This may ramble a bit so I apologize in advance. If you’re an editor or English teacher or still have scars from prior grammar classes please take a dose of tolerance before reading. 😀
I was discussing movies and books with a friend today. Did we want to watch a video tonight? Were either of us ever going to write a book, and if so, what would it be about?
That led to discussing ‘writing what you know’ vs imagination and fantasy.
I said that my fantasy was leading a boring life.
Of course the true fantasy is having enough money to go to school and learn whatever I wanted; to learn new trades and practice that trade without worrying about whether I could make a living at it; to be able to spend the time required to become proficient at some type of art, some creative endeavor.
But that’s it, no drama, no excitement, no heroics. No living my life for the benefit of others; no sacrificing my needs and wishes for the good of others, whether individuals or nations. No magnificent journeys full of trials, tribulations, or ‘great wisdom’ moments.
This isn’t the first time I’ve thought on this topic. I’ve frequently wondered why so much of our leisure time is spent viewing (whether through film or print) heroic adventures full of pain, heartbreak, and destiny.
I’ve spent many years wondering why I felt that I must have some ‘great purpose’, and that if I could only find it then all the pain would be worth the enduring.

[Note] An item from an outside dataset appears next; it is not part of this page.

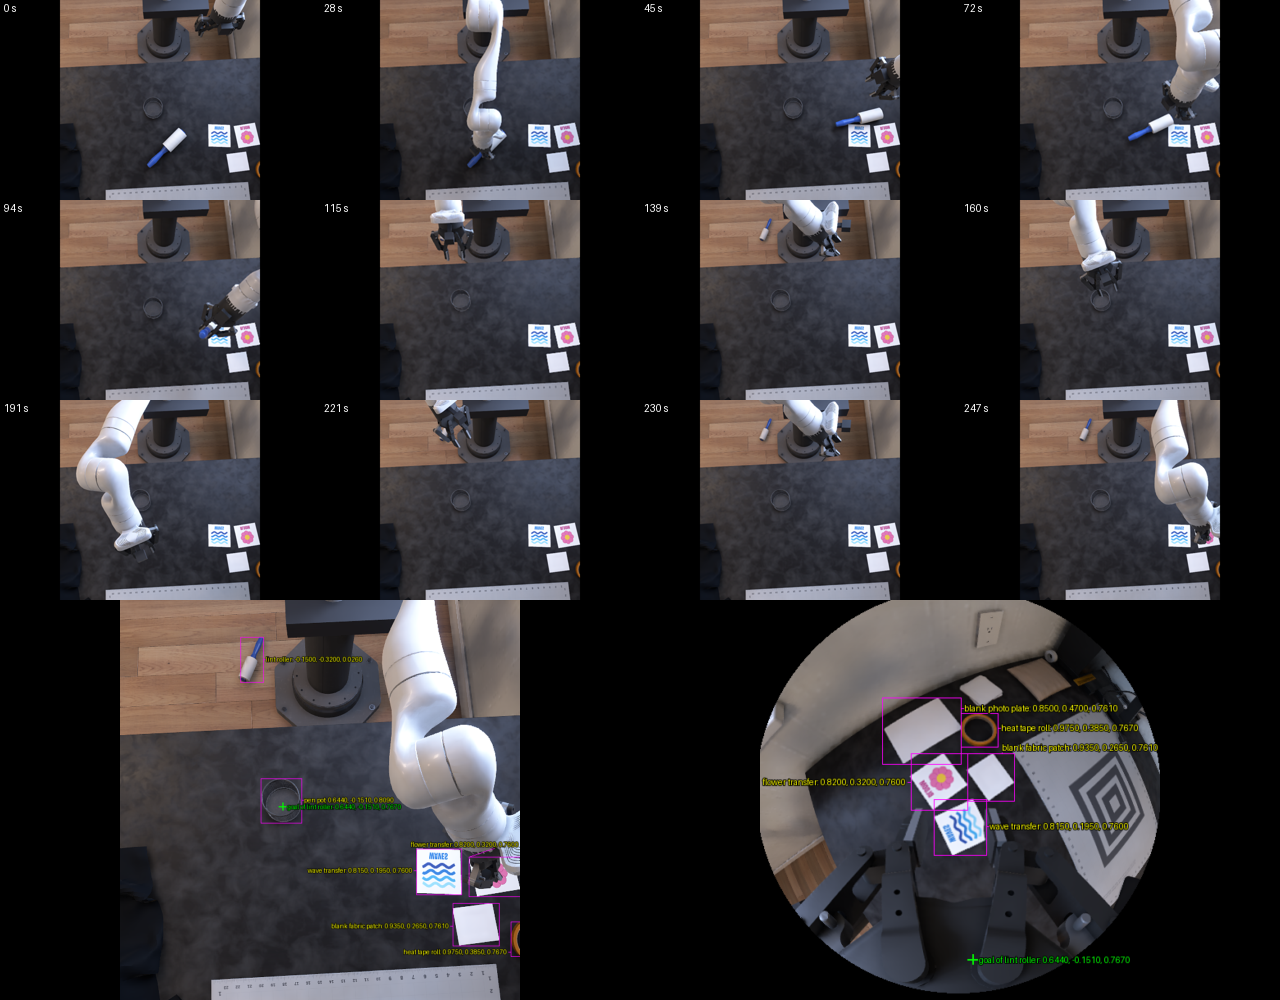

I remember the moment when I realized that I no longer yearned to be the hero, when I no longer pretended to identify with the protagonist.
I remember the day when I found myself looking around the theater watching the younger members of the audience and thinking “they’re so young, so full of energy; they don’t yet know that what they want to do can’t be done, and just maybe, they will be able to do some of that before they learn that it isn’t possible.”
I remember the regret I felt then, when I accepted that the dreams of childhood were over.